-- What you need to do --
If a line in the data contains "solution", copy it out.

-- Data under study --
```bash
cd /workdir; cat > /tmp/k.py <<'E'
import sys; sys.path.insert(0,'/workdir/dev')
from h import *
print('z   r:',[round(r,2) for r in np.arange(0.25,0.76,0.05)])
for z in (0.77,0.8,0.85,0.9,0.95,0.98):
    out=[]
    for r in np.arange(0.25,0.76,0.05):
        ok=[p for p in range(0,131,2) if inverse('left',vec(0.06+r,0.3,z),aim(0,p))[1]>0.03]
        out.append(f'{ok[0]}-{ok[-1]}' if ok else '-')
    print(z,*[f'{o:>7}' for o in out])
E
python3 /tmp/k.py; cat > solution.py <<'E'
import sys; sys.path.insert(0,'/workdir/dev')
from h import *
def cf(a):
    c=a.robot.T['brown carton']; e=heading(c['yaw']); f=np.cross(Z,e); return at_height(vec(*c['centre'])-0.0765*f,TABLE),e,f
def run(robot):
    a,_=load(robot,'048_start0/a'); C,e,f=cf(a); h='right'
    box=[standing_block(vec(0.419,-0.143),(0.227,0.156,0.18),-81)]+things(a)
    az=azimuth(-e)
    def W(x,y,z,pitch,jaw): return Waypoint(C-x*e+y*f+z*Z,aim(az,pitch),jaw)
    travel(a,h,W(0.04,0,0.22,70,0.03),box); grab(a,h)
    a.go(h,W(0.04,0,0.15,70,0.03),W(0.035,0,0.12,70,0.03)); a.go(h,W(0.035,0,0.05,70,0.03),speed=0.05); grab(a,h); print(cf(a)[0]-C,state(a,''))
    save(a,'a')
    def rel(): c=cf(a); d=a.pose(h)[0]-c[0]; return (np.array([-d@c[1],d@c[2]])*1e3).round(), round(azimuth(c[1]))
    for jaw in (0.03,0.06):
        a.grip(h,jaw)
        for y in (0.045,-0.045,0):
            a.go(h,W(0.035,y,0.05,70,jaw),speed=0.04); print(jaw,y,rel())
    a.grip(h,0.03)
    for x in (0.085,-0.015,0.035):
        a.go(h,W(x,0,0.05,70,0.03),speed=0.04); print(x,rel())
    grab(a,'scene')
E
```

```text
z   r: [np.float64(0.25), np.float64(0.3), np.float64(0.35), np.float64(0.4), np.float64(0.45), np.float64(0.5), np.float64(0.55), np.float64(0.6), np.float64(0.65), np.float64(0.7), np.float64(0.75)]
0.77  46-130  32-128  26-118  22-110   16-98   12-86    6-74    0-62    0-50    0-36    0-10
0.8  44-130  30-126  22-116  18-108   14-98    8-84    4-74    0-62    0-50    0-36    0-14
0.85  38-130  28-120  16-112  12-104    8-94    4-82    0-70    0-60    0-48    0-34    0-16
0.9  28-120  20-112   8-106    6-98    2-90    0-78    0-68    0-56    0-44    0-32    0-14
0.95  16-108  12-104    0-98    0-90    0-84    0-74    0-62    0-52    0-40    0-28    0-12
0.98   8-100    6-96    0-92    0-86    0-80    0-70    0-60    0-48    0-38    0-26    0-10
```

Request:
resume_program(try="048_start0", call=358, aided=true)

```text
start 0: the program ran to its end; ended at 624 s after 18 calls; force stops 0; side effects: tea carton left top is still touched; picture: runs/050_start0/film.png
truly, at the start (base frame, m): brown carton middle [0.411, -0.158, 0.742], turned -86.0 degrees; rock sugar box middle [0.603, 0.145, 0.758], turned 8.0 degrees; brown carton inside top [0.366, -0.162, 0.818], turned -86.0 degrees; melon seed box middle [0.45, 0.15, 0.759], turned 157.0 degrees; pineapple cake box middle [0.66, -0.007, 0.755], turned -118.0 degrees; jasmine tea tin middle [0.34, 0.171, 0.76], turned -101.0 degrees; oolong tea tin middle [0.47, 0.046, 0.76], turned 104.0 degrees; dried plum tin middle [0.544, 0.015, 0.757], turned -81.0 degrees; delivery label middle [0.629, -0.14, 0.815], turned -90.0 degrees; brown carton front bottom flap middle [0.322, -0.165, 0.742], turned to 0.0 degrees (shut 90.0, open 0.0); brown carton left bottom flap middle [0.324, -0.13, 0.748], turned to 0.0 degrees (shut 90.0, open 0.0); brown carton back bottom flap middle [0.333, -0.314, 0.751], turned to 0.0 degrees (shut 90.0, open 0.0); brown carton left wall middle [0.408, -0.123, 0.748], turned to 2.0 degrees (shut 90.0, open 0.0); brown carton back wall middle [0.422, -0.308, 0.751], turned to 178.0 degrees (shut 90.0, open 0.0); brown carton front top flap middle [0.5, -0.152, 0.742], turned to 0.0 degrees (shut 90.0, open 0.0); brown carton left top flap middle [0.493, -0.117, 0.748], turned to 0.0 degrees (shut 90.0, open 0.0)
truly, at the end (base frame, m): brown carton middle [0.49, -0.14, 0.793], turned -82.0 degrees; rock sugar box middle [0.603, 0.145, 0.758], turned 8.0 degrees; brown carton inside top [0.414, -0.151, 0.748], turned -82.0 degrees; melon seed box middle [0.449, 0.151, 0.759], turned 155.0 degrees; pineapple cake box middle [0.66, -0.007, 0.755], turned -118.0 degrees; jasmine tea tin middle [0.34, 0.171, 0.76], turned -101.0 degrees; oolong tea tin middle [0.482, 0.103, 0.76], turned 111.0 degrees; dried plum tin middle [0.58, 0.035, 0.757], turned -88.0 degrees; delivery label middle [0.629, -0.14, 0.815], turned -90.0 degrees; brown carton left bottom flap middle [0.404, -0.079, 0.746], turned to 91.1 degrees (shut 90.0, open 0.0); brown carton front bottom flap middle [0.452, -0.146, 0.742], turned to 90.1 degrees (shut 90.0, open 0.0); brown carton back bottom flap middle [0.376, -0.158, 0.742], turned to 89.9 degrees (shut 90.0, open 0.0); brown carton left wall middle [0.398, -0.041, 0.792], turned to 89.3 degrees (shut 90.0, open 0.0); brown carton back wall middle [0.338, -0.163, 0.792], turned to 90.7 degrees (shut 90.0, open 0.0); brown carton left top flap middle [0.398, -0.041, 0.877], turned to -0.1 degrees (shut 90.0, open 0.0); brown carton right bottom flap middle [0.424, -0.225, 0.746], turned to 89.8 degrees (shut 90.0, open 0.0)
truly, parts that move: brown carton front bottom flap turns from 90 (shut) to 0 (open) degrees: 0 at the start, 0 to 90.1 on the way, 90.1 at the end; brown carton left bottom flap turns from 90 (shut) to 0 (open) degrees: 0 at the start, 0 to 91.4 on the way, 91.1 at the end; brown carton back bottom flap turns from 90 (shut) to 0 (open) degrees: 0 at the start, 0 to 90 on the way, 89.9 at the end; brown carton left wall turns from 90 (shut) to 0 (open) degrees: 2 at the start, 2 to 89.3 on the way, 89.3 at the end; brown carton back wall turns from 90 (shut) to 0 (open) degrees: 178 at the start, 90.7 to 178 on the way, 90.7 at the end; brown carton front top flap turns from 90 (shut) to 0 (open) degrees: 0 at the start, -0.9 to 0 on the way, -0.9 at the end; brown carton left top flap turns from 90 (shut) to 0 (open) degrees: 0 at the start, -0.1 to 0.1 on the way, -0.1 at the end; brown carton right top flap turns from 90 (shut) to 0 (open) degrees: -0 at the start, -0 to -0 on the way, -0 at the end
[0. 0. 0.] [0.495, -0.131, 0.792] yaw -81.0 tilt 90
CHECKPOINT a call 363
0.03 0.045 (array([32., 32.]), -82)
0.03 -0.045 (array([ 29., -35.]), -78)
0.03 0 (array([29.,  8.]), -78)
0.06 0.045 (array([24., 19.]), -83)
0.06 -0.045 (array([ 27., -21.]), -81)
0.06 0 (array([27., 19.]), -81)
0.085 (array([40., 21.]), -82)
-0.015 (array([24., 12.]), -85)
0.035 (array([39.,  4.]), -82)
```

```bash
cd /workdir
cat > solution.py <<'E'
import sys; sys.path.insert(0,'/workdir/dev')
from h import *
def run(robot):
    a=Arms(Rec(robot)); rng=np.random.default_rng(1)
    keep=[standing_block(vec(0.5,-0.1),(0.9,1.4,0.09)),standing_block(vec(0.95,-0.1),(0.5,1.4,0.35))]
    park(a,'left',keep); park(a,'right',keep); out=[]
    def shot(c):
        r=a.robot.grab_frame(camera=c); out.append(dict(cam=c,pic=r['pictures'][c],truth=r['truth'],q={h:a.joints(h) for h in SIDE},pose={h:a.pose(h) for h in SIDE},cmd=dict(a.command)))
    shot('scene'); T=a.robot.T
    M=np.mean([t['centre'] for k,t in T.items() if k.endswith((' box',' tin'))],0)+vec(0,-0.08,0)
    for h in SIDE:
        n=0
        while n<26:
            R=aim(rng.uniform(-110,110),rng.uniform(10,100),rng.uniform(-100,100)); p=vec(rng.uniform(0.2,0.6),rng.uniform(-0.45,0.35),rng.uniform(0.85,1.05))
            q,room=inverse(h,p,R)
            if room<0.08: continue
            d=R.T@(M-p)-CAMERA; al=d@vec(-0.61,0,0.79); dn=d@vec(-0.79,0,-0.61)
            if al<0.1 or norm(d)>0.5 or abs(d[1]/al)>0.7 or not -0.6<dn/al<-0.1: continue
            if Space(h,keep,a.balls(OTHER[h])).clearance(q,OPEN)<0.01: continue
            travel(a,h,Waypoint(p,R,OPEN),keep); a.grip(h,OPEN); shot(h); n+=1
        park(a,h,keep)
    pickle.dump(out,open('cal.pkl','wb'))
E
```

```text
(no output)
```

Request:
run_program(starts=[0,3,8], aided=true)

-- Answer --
python3 /tmp/k.py; cat > solution.py <<'E'
cat > solution.py <<'E'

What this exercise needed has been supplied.